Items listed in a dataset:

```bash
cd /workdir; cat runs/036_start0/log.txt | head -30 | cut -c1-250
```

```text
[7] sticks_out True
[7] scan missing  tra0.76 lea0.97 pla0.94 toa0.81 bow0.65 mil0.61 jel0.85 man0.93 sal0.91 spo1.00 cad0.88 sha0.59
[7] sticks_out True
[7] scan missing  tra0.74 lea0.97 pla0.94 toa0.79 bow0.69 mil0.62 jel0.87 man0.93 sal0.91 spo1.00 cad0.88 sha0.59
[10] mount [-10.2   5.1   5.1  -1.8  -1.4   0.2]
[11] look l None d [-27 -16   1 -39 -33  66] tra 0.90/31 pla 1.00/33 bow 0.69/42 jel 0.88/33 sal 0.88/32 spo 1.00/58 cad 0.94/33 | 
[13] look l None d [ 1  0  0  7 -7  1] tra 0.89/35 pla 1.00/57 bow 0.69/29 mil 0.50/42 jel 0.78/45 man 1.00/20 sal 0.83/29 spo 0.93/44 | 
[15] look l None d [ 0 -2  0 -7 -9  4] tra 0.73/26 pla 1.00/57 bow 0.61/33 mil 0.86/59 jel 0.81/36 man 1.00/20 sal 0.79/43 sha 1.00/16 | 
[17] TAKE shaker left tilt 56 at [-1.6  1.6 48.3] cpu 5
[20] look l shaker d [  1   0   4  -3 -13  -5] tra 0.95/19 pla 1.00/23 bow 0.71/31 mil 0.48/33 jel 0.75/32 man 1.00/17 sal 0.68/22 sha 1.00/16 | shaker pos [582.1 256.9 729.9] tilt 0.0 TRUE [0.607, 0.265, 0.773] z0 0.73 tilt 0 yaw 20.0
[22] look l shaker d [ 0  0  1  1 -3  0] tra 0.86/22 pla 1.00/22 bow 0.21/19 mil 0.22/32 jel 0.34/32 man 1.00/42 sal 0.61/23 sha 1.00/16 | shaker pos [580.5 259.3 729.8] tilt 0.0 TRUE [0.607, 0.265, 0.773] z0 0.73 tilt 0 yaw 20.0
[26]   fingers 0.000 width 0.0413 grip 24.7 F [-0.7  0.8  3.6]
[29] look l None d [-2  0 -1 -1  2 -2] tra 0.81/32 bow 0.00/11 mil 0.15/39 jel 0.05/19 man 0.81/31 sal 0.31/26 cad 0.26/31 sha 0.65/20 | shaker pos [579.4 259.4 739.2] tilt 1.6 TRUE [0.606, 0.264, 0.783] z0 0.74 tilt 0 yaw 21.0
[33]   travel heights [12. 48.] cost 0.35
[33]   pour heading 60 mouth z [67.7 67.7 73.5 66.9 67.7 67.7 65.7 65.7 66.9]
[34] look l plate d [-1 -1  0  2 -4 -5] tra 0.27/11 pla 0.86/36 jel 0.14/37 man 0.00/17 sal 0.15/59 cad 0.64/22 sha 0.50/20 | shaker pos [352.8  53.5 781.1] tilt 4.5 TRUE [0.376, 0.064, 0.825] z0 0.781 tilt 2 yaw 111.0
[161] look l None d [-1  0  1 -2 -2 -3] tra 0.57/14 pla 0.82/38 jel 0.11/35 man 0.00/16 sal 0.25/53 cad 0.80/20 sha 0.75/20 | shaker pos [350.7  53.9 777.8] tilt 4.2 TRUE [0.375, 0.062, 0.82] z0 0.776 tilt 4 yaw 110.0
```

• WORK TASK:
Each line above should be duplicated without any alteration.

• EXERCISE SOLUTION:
```bash
cd /workdir; cat runs/036_start0/log.txt | head -30 | cut -c1-250
```

```text
[7] sticks_out True
[7] scan missing  tra0.76 lea0.97 pla0.94 toa0.81 bow0.65 mil0.61 jel0.85 man0.93 sal0.91 spo1.00 cad0.88 sha0.59
[7] sticks_out True
[7] scan missing  tra0.74 lea0.97 pla0.94 toa0.79 bow0.69 mil0.62 jel0.87 man0.93 sal0.91 spo1.00 cad0.88 sha0.59
[10] mount [-10.2   5.1   5.1  -1.8  -1.4   0.2]
[11] look l None d [-27 -16   1 -39 -33  66] tra 0.90/31 pla 1.00/33 bow 0.69/42 jel 0.88/33 sal 0.88/32 spo 1.00/58 cad 0.94/33 | 
[13] look l None d [ 1  0  0  7 -7  1] tra 0.89/35 pla 1.00/57 bow 0.69/29 mil 0.50/42 jel 0.78/45 man 1.00/20 sal 0.83/29 spo 0.93/44 | 
[15] look l None d [ 0 -2  0 -7 -9  4] tra 0.73/26 pla 1.00/57 bow 0.61/33 mil 0.86/59 jel 0.81/36 man 1.00/20 sal 0.79/43 sha 1.00/16 | 
[17] TAKE shaker left tilt 56 at [-1.6  1.6 48.3] cpu 5
[20] look l shaker d [  1   0   4  -3 -13  -5] tra 0.95/19 pla 1.00/23 bow 0.71/31 mil 0.48/33 jel 0.75/32 man 1.00/17 sal 0.68/22 sha 1.00/16 | shaker pos [582.1 256.9 729.9] tilt 0.0 TRUE [0.607, 0.265, 0.773] z0 0.73 tilt 0 yaw 20.0
[22] look l shaker d [ 0  0  1  1 -3  0] tra 0.86/22 pla 1.00/22 bow 0.21/19 mil 0.22/32 jel 0.34/32 man 1.00/42 sal 0.61/23 sha 1.00/16 | shaker pos [580.5 259.3 729.8] tilt 0.0 TRUE [0.607, 0.265, 0.773] z0 0.73 tilt 0 yaw 20.0
[26]   fingers 0.000 width 0.0413 grip 24.7 F [-0.7  0.8  3.6]
[29] look l None d [-2  0 -1 -1  2 -2] tra 0.81/32 bow 0.00/11 mil 0.15/39 jel 0.05/19 man 0.81/31 sal 0.31/26 cad 0.26/31 sha 0.65/20 | shaker pos [579.4 259.4 739.2] tilt 1.6 TRUE [0.606, 0.264, 0.783] z0 0.74 tilt 0 yaw 21.0
[33]   travel heights [12. 48.] cost 0.35
[33]   pour heading 60 mouth z [67.7 67.7 73.5 66.9 67.7 67.7 65.7 65.7 66.9]
[34] look l plate d [-1 -1  0  2 -4 -5] tra 0.27/11 pla 0.86/36 jel 0.14/37 man 0.00/17 sal 0.15/59 cad 0.64/22 sha 0.50/20 | shaker pos [352.8  53.5 781.1] tilt 4.5 TRUE [0.376, 0.064, 0.825] z0 0.781 tilt 2 yaw 111.0
[161] look l None d [-1  0  1 -2 -2 -3] tra 0.57/14 pla 0.82/38 jel 0.11/35 man 0.00/16 sal 0.25/53 cad 0.80/20 sha 0.75/20 | shaker pos [350.7  53.9 777.8] tilt 4.2 TRUE [0.375, 0.062, 0.82] z0 0.776 tilt 4 yaw 110.0
```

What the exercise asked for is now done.